The ALJ's findings on this point are accurate and supported by substantial evidence. Plaintiff does not point to any evidence of him regularly using an assistive device that limits functioning of both upper extremities, nor has the Court found any. Plaintiff argues the ALJ should have further addressed Dr. Donohue's opinion at later steps in the inquiry, but the opinion was about ultimate findings that would need to be made for a Listing-level impairment. It does not address function-by-function issues that Plaintiff has, so it would not be particularly useful at later stages. The ALJ did not err in evaluating this opinion.
Next, Plaintiff argues the ALJ erred in the RFC finding by allowing Plaintiff to walk and/or stand up to four hours per day and by not allowing for the use of an assistive device. Pl.'s Mem. at 5-12. But, the ALJ made detailed findings on the assistive device issue, even recognizing that Plaintiff appeared at a couple of visits with a cane. Tr. at 22. At the end of the day, the ALJ found that “[t]here was no medical documentation that the use of any assistive device was permanent,” and “the cane is not documented as a medically necessary device.” Tr. at 22. Especially in light of Plaintiff's appearing at multiple appointments without a cane and no medical evidence indicating that one is necessary, see generally Tr. at 327-478, the undersigned cannot say that the ALJ reversibly erred in assessing the RFC and in making the assistive device findings.
Finally, Plaintiff challenges the ALJ's analysis of the opinion of Mr. Matthews, a physical therapist who provided a Physical Residual Function Capacity Assessment that limited Plaintiff significantly more than the ALJ found warranted. Pl.'s Mem. at 12-15; see Tr. at 538 (Mr. Matthews' opinion).

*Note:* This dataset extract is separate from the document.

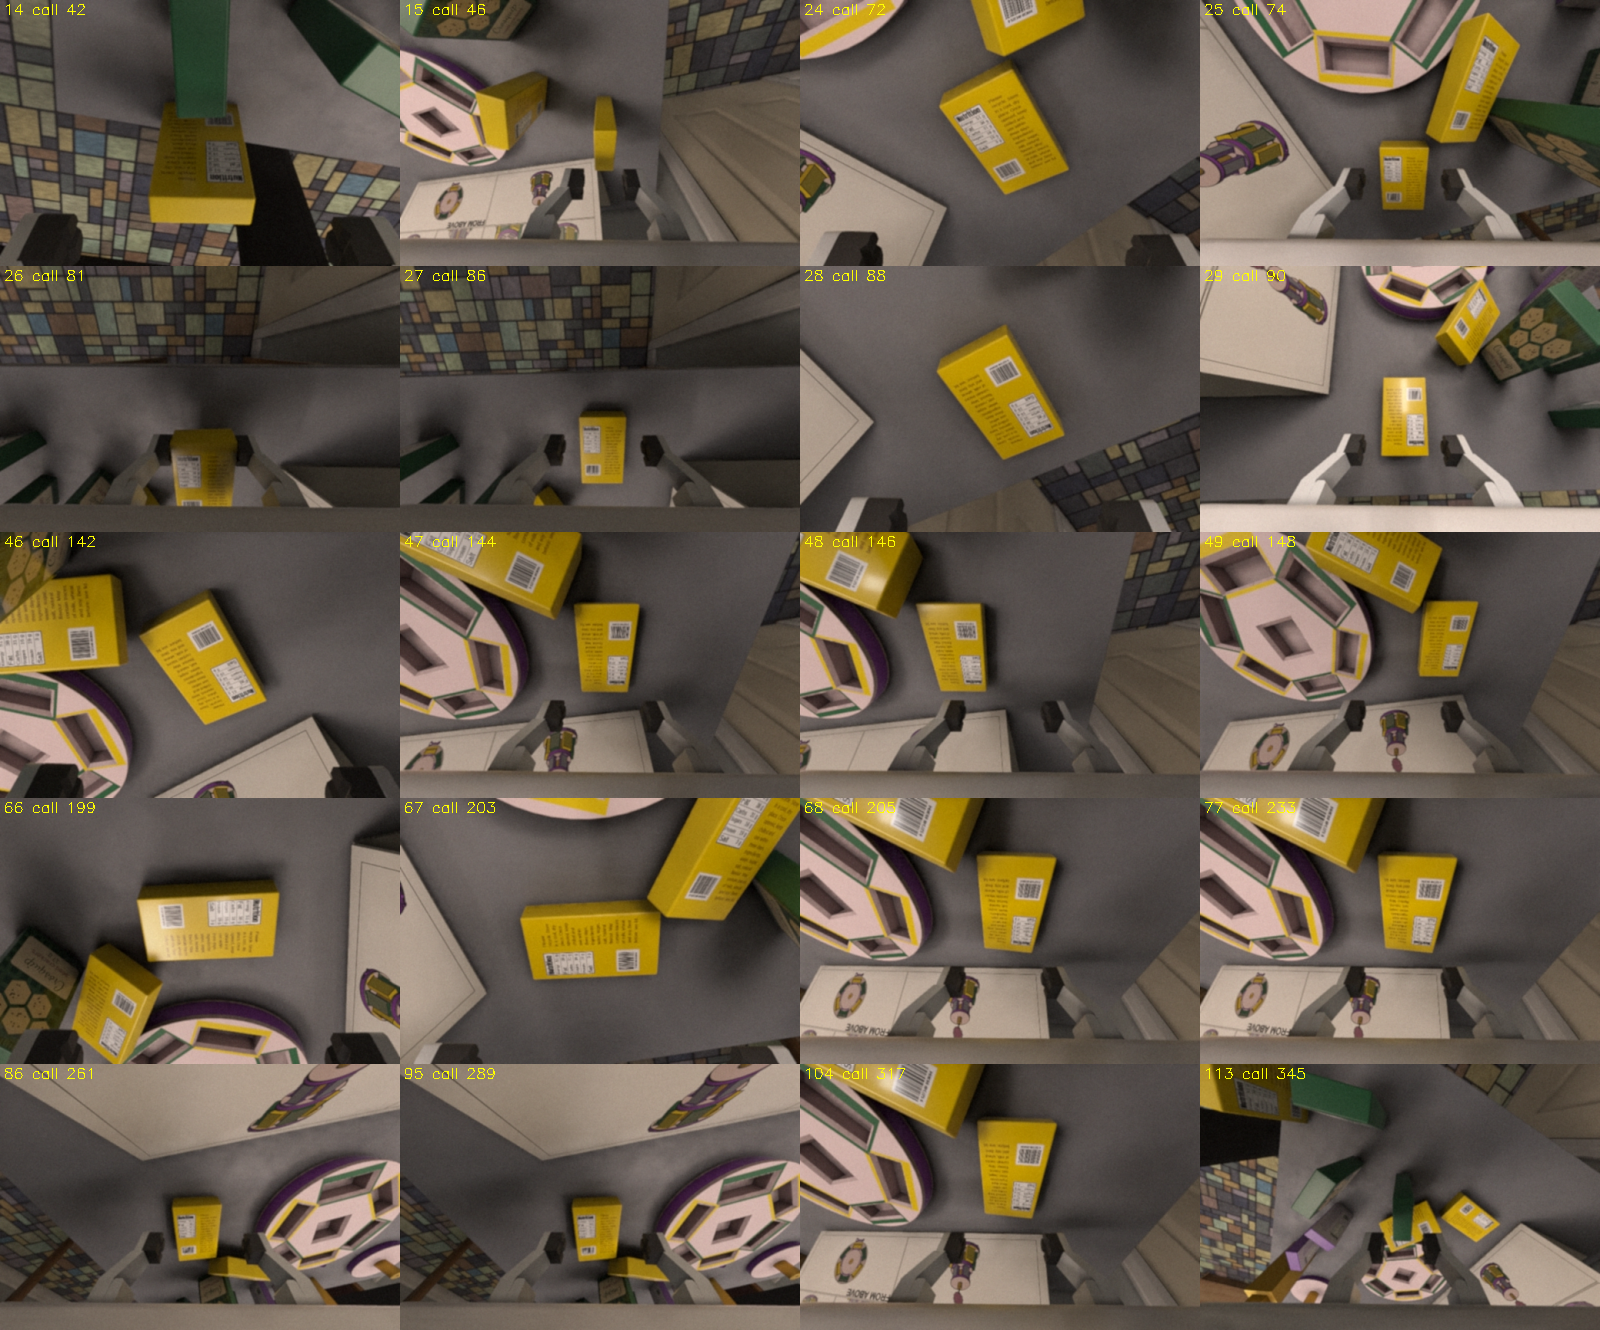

The ALJ found the opinion to be “unpersuasive” in light of its lack of support in the physical therapy “treatment history or the overall record.” Tr. at 23. The ALJ then discussed the physical therapy, orthopedic, and primary care notes, finding they showed improvements over time following the surgery and physical therapy. Tr. at 23. Having reviewed the entirety of the record, the undersigned finds the ALJ's reasons to be sufficient and supported by substantial evidence.
The ALJ's Decision is supported by substantial evidence. In light of the foregoing, it is
2. The Clerk is further directed to close the file.